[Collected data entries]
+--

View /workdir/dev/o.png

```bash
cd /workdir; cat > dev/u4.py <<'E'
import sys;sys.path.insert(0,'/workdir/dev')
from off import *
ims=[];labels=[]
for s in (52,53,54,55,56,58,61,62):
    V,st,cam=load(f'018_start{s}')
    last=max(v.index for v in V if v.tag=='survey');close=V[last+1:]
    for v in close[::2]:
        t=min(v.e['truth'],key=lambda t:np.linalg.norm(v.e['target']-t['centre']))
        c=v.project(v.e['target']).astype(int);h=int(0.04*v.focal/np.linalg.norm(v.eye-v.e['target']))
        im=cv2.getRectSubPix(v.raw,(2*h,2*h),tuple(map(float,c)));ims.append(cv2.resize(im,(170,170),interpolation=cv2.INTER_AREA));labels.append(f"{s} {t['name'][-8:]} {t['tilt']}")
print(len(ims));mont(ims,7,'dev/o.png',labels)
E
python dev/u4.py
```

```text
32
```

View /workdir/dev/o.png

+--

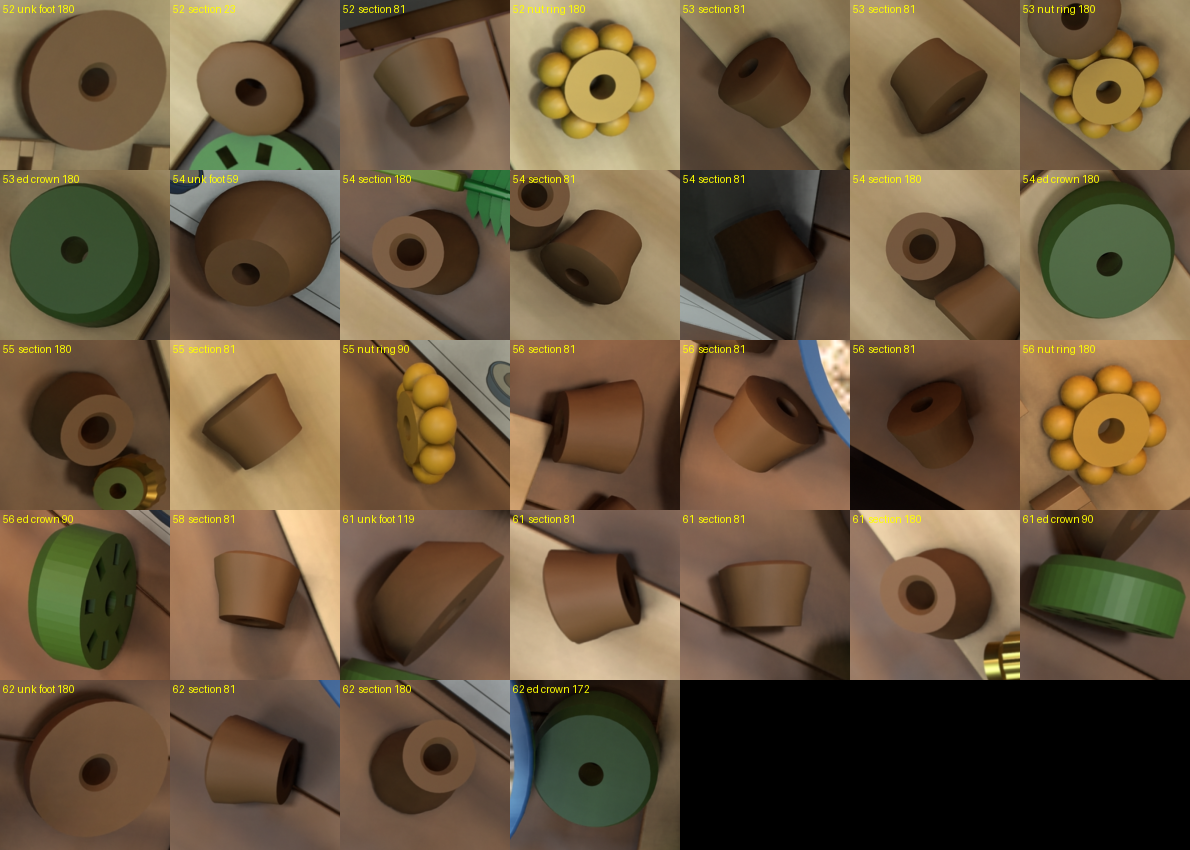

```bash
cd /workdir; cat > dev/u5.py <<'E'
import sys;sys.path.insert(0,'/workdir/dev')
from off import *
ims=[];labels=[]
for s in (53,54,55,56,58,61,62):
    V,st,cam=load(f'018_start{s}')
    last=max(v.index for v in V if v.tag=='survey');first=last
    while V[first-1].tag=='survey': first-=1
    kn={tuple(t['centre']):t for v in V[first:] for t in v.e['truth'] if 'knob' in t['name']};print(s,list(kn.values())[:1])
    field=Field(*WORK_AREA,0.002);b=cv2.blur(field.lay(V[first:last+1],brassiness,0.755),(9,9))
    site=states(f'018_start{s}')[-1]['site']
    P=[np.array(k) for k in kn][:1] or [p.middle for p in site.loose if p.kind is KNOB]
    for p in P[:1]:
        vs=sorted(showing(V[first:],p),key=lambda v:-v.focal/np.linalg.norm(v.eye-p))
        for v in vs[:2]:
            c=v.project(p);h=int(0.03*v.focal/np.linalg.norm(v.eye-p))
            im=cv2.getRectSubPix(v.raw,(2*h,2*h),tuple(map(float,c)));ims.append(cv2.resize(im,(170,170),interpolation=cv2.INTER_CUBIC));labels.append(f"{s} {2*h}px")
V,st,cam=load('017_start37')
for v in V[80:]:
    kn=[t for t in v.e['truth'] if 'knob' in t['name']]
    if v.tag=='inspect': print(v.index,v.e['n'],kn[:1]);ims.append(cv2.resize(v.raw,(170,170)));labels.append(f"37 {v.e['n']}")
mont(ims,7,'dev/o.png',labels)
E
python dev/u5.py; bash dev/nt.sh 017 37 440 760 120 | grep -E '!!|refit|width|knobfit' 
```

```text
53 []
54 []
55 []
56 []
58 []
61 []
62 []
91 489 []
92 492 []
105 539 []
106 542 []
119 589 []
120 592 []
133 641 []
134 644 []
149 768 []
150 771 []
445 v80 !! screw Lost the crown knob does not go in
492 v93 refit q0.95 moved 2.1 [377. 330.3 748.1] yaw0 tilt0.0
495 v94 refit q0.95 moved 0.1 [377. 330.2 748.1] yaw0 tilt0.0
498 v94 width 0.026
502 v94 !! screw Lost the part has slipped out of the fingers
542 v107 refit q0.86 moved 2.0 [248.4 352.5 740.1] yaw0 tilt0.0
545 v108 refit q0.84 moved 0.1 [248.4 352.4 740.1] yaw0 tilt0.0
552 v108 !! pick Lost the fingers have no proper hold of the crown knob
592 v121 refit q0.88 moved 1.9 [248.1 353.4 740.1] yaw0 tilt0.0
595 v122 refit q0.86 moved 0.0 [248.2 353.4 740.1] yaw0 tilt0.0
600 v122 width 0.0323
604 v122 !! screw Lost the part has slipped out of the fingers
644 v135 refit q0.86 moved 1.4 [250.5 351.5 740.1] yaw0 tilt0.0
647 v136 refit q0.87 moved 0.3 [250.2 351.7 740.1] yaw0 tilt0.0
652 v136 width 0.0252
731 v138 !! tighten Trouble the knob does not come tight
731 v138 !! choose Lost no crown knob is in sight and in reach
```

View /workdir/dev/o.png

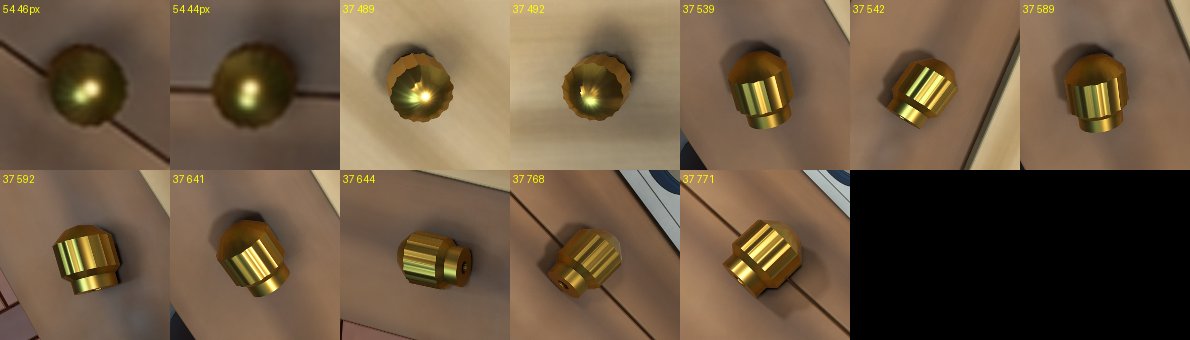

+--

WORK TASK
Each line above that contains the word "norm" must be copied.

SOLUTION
        t=min(v.e['truth'],key=lambda t:np.linalg.norm(v.e['target']-t['centre']))
        c=v.project(v.e['target']).astype(int);h=int(0.04*v.focal/np.linalg.norm(v.eye-v.e['target']))
        vs=sorted(showing(V[first:],p),key=lambda v:-v.focal/np.linalg.norm(v.eye-p))
            c=v.project(p);h=int(0.03*v.focal/np.linalg.norm(v.eye-p))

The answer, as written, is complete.